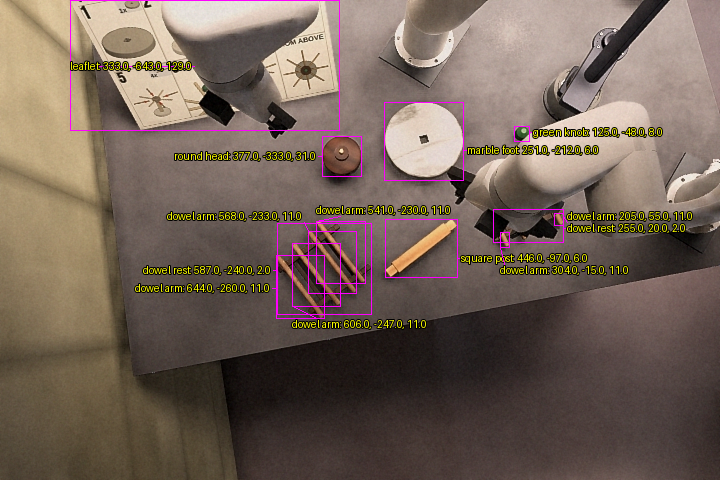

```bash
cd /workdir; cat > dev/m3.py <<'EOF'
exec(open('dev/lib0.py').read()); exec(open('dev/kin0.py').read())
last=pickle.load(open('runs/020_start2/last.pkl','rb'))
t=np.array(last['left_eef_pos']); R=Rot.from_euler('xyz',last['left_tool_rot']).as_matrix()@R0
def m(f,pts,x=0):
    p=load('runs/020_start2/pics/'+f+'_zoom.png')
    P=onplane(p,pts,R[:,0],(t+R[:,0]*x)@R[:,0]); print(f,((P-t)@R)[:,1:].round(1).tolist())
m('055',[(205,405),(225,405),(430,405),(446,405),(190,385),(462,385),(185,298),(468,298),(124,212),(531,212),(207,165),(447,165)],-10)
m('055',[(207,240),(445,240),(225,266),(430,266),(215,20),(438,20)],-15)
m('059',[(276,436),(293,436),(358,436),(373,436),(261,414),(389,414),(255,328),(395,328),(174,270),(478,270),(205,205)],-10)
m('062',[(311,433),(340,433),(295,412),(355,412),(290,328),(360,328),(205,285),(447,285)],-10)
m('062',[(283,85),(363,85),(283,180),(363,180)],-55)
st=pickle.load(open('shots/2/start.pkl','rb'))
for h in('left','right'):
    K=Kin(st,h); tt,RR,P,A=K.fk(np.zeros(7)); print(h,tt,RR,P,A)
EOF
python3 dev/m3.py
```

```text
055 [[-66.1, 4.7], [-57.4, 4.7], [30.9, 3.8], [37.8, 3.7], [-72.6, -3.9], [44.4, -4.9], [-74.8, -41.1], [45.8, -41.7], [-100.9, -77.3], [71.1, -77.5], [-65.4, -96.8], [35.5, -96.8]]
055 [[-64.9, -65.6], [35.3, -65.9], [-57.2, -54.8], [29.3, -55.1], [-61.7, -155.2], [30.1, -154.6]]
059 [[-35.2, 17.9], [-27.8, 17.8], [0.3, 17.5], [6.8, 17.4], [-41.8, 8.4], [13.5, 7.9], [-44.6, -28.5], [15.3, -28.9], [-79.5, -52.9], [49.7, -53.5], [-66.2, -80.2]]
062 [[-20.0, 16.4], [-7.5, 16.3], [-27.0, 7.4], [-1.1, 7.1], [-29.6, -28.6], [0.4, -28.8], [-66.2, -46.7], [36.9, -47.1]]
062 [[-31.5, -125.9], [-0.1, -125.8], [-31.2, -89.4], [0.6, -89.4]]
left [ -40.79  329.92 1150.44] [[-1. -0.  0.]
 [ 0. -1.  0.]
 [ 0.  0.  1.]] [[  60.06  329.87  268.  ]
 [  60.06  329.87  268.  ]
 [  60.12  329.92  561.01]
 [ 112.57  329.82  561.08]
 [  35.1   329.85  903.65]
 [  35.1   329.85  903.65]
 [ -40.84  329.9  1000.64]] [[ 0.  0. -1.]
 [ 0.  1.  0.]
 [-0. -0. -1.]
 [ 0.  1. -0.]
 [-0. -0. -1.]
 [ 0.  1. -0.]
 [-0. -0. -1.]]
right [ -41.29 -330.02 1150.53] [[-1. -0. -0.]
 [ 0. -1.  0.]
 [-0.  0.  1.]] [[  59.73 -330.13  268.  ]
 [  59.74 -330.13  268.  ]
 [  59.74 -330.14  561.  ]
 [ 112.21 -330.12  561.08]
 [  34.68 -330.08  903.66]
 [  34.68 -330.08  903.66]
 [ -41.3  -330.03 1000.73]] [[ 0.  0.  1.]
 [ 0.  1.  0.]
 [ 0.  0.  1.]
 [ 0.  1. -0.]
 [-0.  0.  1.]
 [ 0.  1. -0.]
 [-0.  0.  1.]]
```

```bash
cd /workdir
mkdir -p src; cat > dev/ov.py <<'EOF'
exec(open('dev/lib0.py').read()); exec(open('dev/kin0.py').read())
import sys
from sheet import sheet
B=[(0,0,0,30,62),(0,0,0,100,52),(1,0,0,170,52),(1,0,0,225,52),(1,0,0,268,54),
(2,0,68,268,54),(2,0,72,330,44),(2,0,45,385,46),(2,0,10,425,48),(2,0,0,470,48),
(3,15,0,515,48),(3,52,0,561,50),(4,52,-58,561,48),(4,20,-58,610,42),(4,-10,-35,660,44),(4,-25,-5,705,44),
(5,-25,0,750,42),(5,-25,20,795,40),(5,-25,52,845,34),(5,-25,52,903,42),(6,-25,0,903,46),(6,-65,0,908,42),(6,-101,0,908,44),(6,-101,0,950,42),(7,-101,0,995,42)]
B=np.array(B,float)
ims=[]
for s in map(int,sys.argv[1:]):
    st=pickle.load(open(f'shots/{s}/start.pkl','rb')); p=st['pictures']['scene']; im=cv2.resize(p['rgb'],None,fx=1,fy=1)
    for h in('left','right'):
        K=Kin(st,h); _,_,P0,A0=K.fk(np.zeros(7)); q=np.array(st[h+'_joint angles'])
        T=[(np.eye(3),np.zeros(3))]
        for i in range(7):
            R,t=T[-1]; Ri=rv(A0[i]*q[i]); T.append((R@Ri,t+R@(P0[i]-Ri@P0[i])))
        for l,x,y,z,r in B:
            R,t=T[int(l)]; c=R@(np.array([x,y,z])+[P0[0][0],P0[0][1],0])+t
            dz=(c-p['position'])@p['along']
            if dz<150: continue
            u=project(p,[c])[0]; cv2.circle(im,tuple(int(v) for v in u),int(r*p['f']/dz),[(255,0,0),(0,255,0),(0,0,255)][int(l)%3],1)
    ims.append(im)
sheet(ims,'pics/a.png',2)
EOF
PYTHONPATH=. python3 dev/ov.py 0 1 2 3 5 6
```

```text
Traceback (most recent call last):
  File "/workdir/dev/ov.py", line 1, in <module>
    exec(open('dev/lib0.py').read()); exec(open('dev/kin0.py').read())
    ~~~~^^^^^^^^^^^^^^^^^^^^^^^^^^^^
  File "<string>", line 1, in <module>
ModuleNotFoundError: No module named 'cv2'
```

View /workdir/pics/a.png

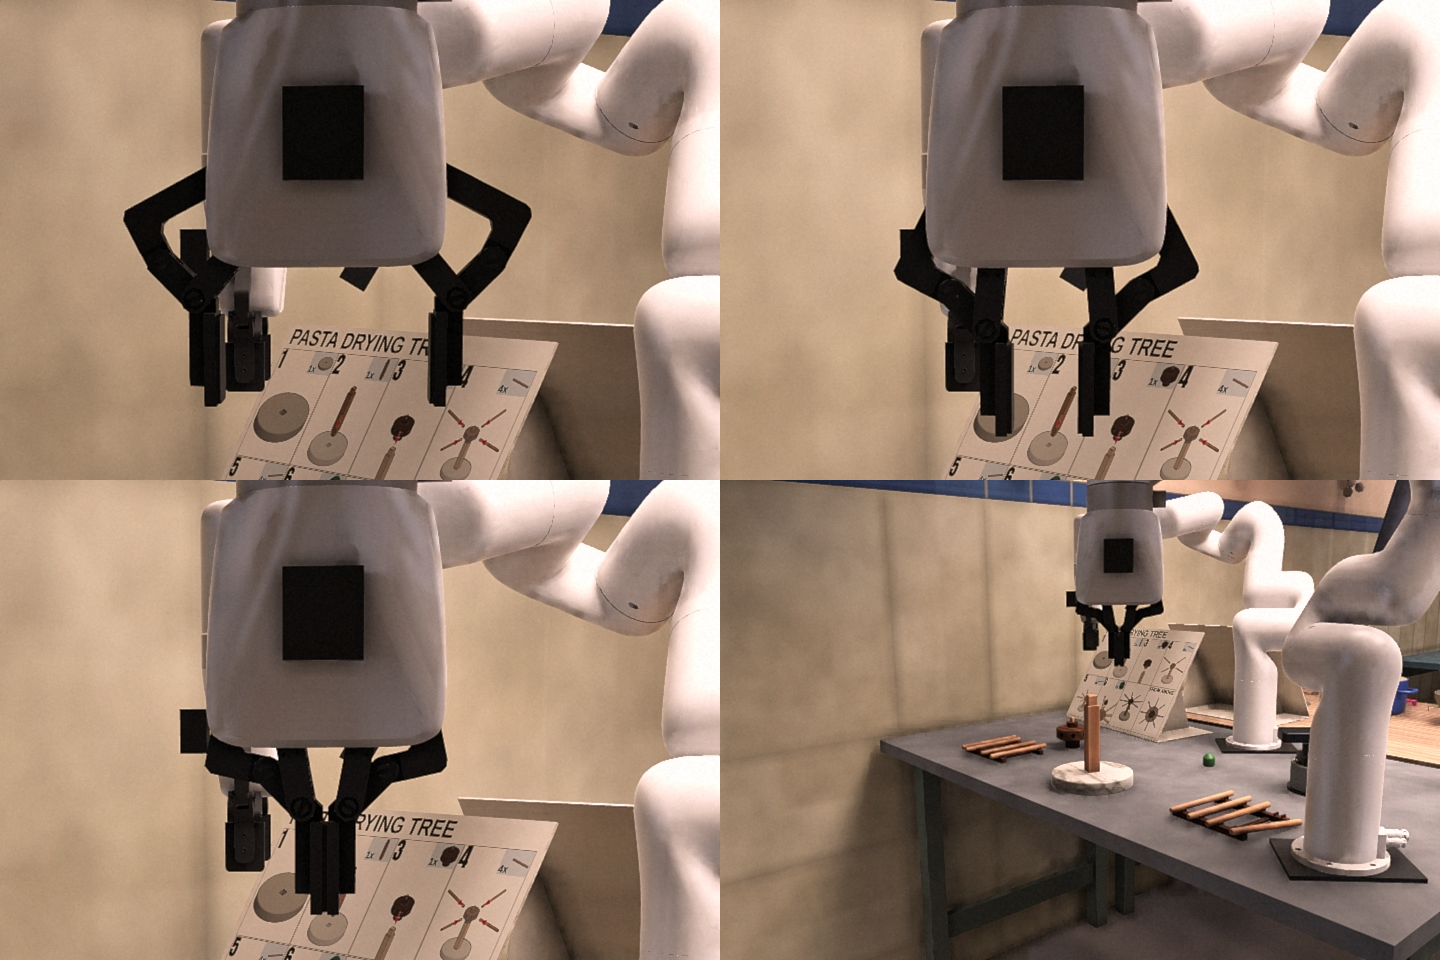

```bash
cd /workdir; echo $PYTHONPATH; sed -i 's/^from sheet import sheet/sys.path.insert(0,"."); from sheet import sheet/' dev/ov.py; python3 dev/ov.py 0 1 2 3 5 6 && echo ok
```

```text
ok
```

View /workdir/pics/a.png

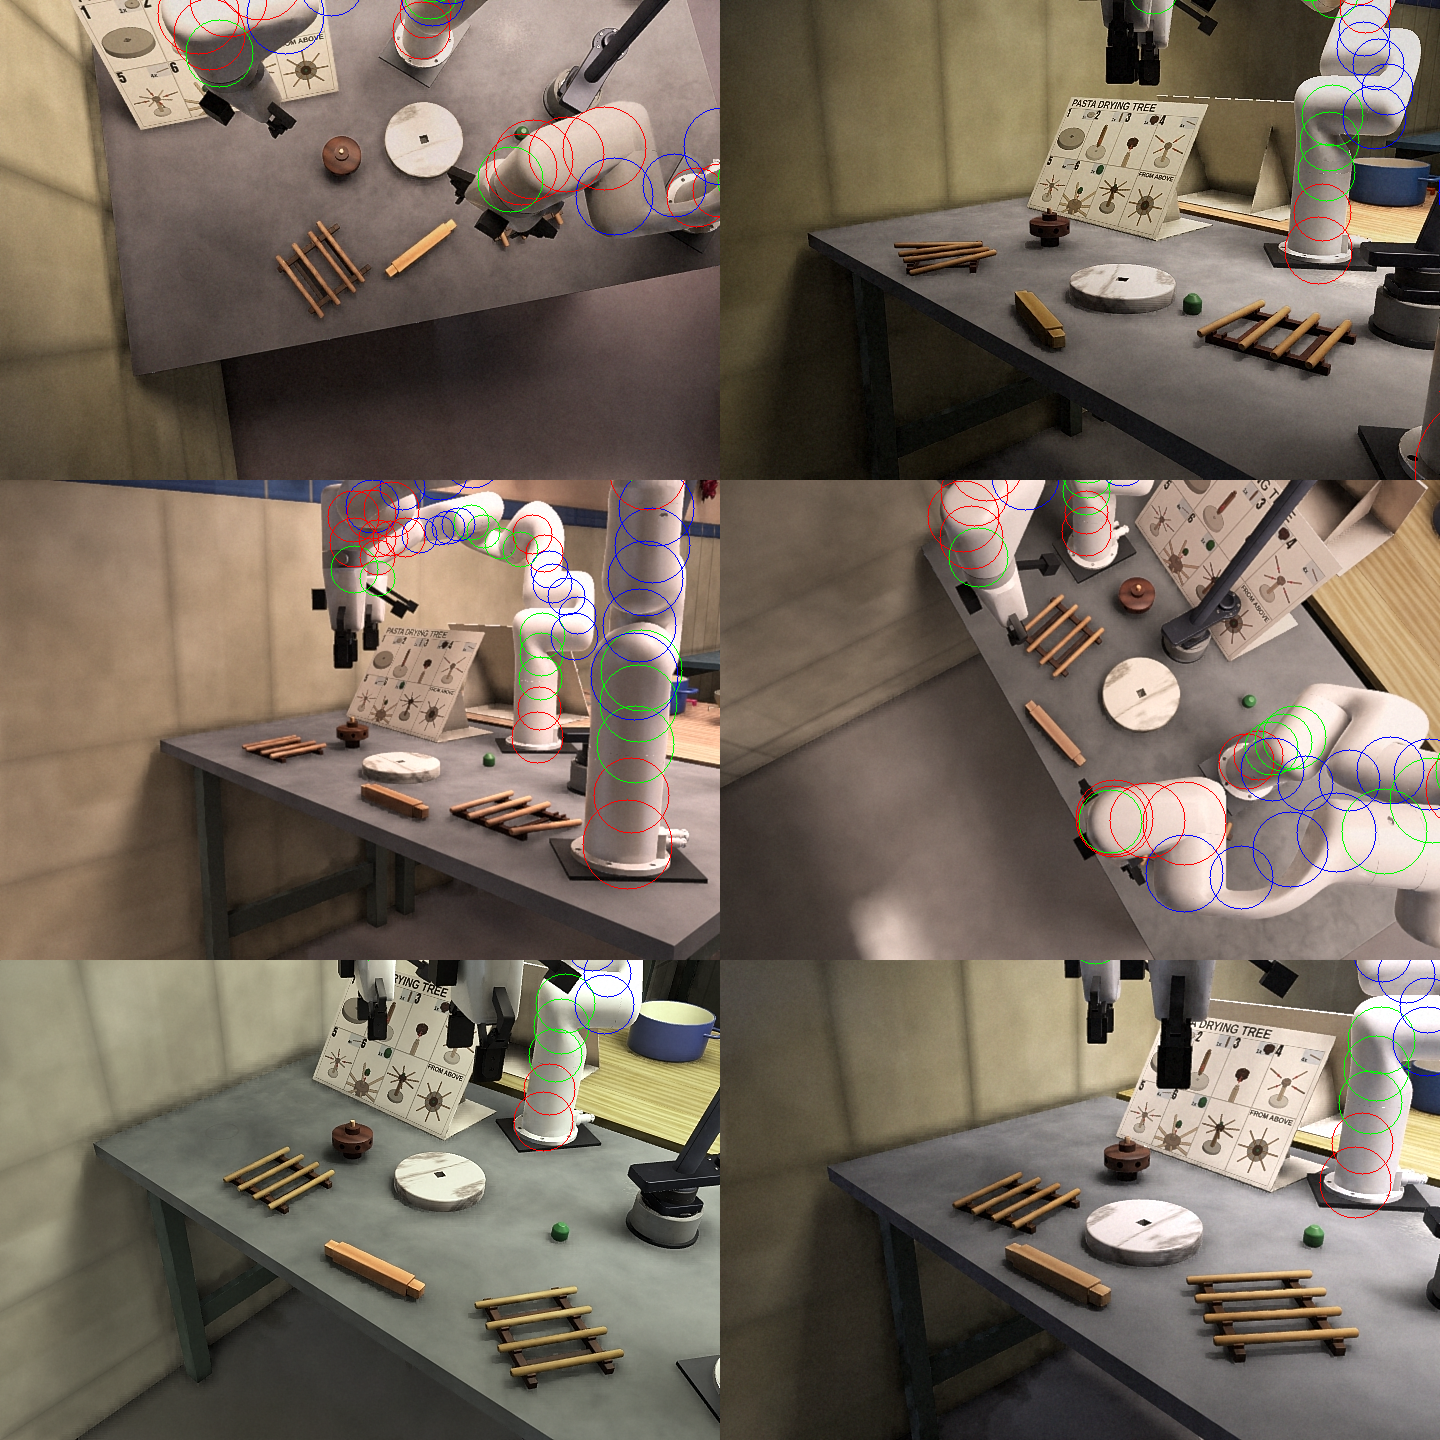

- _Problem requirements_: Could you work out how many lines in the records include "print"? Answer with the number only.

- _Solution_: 2